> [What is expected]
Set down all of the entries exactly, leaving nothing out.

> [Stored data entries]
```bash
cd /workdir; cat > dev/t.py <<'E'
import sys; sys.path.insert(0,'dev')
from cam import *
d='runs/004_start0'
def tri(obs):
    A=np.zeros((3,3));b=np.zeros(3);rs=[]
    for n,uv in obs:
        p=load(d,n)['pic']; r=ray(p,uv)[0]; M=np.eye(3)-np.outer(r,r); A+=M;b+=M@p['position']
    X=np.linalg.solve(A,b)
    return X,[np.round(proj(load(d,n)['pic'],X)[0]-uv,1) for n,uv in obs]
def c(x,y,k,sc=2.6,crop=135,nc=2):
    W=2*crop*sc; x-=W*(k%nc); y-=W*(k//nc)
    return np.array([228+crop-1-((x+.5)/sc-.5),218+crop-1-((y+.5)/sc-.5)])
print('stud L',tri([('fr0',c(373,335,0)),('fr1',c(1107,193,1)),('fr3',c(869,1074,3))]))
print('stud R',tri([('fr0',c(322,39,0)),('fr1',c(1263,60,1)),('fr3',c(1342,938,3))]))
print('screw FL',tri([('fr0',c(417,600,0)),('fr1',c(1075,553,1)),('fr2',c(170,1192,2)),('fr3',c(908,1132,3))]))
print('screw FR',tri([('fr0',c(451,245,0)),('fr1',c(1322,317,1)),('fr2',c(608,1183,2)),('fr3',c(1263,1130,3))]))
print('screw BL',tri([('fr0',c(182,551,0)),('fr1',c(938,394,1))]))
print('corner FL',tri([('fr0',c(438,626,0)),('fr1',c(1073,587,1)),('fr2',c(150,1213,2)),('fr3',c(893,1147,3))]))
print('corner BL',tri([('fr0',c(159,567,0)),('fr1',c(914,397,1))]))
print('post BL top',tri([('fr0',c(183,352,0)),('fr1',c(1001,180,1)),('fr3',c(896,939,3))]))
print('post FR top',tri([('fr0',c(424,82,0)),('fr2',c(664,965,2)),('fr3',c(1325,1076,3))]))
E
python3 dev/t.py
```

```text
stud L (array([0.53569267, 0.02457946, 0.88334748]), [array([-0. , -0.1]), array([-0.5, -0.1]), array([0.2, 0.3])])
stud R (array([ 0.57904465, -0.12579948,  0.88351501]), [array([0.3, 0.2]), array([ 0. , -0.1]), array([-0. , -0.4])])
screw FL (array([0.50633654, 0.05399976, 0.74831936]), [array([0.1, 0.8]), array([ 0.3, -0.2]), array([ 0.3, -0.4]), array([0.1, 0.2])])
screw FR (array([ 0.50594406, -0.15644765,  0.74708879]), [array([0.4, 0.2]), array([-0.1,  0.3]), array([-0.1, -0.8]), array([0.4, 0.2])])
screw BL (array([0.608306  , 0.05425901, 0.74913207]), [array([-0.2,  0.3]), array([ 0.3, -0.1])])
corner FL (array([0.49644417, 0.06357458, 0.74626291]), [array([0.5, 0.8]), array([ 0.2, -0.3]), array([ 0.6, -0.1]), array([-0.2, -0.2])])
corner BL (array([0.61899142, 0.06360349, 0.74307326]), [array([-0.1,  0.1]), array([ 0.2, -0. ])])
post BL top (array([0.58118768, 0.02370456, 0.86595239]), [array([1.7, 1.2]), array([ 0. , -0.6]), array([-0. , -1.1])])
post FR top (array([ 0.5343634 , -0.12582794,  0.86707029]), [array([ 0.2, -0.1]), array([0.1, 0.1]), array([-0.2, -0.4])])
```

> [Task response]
```bash
cd /workdir; cat > dev/t.py <<'E'
import sys; sys.path.insert(0,'dev')
from cam import *
d='runs/004_start0'
def tri(obs):
    A=np.zeros((3,3));b=np.zeros(3);rs=[]
    for n,uv in obs:
        p=load(d,n)['pic']; r=ray(p,uv)[0]; M=np.eye(3)-np.outer(r,r); A+=M;b+=M@p['position']
    X=np.linalg.solve(A,b)
    return X,[np.round(proj(load(d,n)['pic'],X)[0]-uv,1) for n,uv in obs]
def c(x,y,k,sc=2.6,crop=135,nc=2):
    W=2*crop*sc; x-=W*(k%nc); y-=W*(k//nc)
    return np.array([228+crop-1-((x+.5)/sc-.5),218+crop-1-((y+.5)/sc-.5)])
print('stud L',tri([('fr0',c(373,335,0)),('fr1',c(1107,193,1)),('fr3',c(869,1074,3))]))
print('stud R',tri([('fr0',c(322,39,0)),('fr1',c(1263,60,1)),('fr3',c(1342,938,3))]))
print('screw FL',tri([('fr0',c(417,600,0)),('fr1',c(1075,553,1)),('fr2',c(170,1192,2)),('fr3',c(908,1132,3))]))
print('screw FR',tri([('fr0',c(451,245,0)),('fr1',c(1322,317,1)),('fr2',c(608,1183,2)),('fr3',c(1263,1130,3))]))
print('screw BL',tri([('fr0',c(182,551,0)),('fr1',c(938,394,1))]))
print('corner FL',tri([('fr0',c(438,626,0)),('fr1',c(1073,587,1)),('fr2',c(150,1213,2)),('fr3',c(893,1147,3))]))
print('corner BL',tri([('fr0',c(159,567,0)),('fr1',c(914,397,1))]))
print('post BL top',tri([('fr0',c(183,352,0)),('fr1',c(1001,180,1)),('fr3',c(896,939,3))]))
print('post FR top',tri([('fr0',c(424,82,0)),('fr2',c(664,965,2)),('fr3',c(1325,1076,3))]))
E
python3 dev/t.py
```

```text
stud L (array([0.53569267, 0.02457946, 0.88334748]), [array([-0. , -0.1]), array([-0.5, -0.1]), array([0.2, 0.3])])
stud R (array([ 0.57904465, -0.12579948,  0.88351501]), [array([0.3, 0.2]), array([ 0. , -0.1]), array([-0. , -0.4])])
screw FL (array([0.50633654, 0.05399976, 0.74831936]), [array([0.1, 0.8]), array([ 0.3, -0.2]), array([ 0.3, -0.4]), array([0.1, 0.2])])
screw FR (array([ 0.50594406, -0.15644765,  0.74708879]), [array([0.4, 0.2]), array([-0.1,  0.3]), array([-0.1, -0.8]), array([0.4, 0.2])])
screw BL (array([0.608306  , 0.05425901, 0.74913207]), [array([-0.2,  0.3]), array([ 0.3, -0.1])])
corner FL (array([0.49644417, 0.06357458, 0.74626291]), [array([0.5, 0.8]), array([ 0.2, -0.3]), array([ 0.6, -0.1]), array([-0.2, -0.2])])
corner BL (array([0.61899142, 0.06360349, 0.74307326]), [array([-0.1,  0.1]), array([ 0.2, -0. ])])
post BL top (array([0.58118768, 0.02370456, 0.86595239]), [array([1.7, 1.2]), array([ 0. , -0.6]), array([-0. , -1.1])])
post FR top (array([ 0.5343634 , -0.12582794,  0.86707029]), [array([ 0.2, -0.1]), array([0.1, 0.1]), array([-0.2, -0.4])])
```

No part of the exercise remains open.